SPD-Fraktionschef Miersch erwägt zusätzliche Schuldenaufnahme wegen Irankrise
Osnabrück (ots)
Angesichts der anhaltenden Krise im Iran hat Matthias Miersch, Vorsitzender der SPD-Fraktion, die Möglichkeit einer weiteren Kreditaufnahme ins Gespräch gebracht. Im Interview mit der „Neuen Osnabrücker Zeitung“ (Samstagsausgabe) betonte er, dass der Staat die Verantwortung trage, einen wirtschaftlichen Zusammenbruch zu verhindern. „Ich möchte keine Panik schüren, doch im schlimmsten Fall müssen alle Optionen geprüft werden“, erklärte Miersch. Dazu zähle auch die Ausrufung einer Haushaltsnotlage mit einem entsprechenden Überschreitungsbeschluss und gegebenenfalls die Aufnahme neuer Schulden.
Konflikt um Überschreitungsbeschluss belastet Ampelkoalition
Der Streit um einen solchen Überschreitungsbeschluss war zuletzt ein wesentlicher Grund für Spannungen innerhalb der Ampelregierung. Unionsfraktionschef Jens Spahn hatte mehrfach vor zusätzlichen Schulden gewarnt und sich gegen eine solche Maßnahme ausgesprochen.
Miersch mahnt zu vorausschauendem Handeln
„Ich plädiere dafür, nach vorne zu blicken“, sagte Miersch im Interview. Wer eine solche Vorgehensweise grundsätzlich ablehne und notwendige Vorbereitungen unterlasse, unterschätze offenbar das Ausmaß der möglichen wirtschaftlichen Verwerfungen, die eine anhaltende Irankrise mit sich bringen könne.

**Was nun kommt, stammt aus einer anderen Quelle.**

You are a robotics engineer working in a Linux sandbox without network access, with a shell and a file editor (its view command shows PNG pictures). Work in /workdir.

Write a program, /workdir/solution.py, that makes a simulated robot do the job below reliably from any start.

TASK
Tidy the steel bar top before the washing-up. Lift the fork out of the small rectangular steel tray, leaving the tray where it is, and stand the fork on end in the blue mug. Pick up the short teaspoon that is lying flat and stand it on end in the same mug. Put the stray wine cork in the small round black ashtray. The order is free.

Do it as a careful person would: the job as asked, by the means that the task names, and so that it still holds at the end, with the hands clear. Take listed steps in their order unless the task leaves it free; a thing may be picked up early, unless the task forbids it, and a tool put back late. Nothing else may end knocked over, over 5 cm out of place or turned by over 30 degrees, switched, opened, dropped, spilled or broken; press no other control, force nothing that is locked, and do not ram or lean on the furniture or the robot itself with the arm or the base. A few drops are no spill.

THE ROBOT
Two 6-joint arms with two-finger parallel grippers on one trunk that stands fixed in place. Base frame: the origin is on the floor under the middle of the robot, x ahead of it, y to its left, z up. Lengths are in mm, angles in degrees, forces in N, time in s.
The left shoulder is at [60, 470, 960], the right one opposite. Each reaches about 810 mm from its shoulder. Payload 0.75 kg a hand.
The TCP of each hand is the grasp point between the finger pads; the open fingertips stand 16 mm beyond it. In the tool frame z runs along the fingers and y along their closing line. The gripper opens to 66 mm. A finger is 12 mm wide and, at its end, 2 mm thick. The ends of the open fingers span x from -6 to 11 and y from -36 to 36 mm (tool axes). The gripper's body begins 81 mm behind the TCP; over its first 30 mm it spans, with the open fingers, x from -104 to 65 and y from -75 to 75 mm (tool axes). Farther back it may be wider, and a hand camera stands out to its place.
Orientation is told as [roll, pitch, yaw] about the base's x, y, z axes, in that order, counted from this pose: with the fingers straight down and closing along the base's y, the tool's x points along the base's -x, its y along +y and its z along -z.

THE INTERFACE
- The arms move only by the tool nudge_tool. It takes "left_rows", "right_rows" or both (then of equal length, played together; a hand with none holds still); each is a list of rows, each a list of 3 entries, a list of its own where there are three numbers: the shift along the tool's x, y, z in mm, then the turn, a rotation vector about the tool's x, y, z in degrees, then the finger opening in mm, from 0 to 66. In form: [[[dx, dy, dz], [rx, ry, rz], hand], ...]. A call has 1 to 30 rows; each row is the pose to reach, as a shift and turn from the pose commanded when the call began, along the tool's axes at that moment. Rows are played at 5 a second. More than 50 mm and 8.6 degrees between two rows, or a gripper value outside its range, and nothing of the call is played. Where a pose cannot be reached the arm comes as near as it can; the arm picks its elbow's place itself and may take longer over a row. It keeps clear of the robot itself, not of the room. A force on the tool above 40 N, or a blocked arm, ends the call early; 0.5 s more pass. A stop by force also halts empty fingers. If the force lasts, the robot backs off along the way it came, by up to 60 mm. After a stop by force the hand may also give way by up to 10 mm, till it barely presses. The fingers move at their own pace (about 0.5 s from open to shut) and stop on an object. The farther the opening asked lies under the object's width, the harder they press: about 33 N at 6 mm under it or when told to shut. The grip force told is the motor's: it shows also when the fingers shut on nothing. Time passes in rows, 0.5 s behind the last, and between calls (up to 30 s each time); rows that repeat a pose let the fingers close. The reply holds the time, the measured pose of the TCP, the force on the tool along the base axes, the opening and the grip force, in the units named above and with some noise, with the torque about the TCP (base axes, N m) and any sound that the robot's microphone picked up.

Der SPD-Politiker verwies darauf, dass niemand vorhersagen könne, wie sich die politischen Akteure Donald Trump und Benjamin Netanjahu weiterhin verhalten werden. „Eine Blockade der Straße von Hormus würde weitreichende Folgen haben, die über den Ölmarkt hinausgehen“, erläuterte Miersch. Es gehe nicht nur um Kraftstoffpreise, sondern um die Gefahr des Zusammenbruchs ganzer Lieferketten mit erheblichen wirtschaftlichen Konsequenzen.
Appell für gesellschaftlichen Zusammenhalt und gezielte Entlastungen
Vor diesem Hintergrund forderte Miersch, auf eine mögliche Verschärfung der Lage vorbereitet zu sein und den gesellschaftlichen Zusammenhalt zu sichern. Dies könne auch durch weitere Entlastungen erfolgen.
Als eine mögliche Maßnahme nannte er steuerpflichtige Direktzahlungen. Im Gegensatz zum Tankrabatt, der aufgrund der Dringlichkeit breit gestreut wurde, könnten zukünftige Entlastungen gezielter gestaltet werden. „Während der Corona-Pandemie haben wir bereits solche steuerpflichtigen Direktzahlungen eingesetzt. Diese sind sozial ausgewogener, da Besserverdiener einen größeren Teil der Unterstützung über Steuern zurückzahlen müssen“, so Miersch.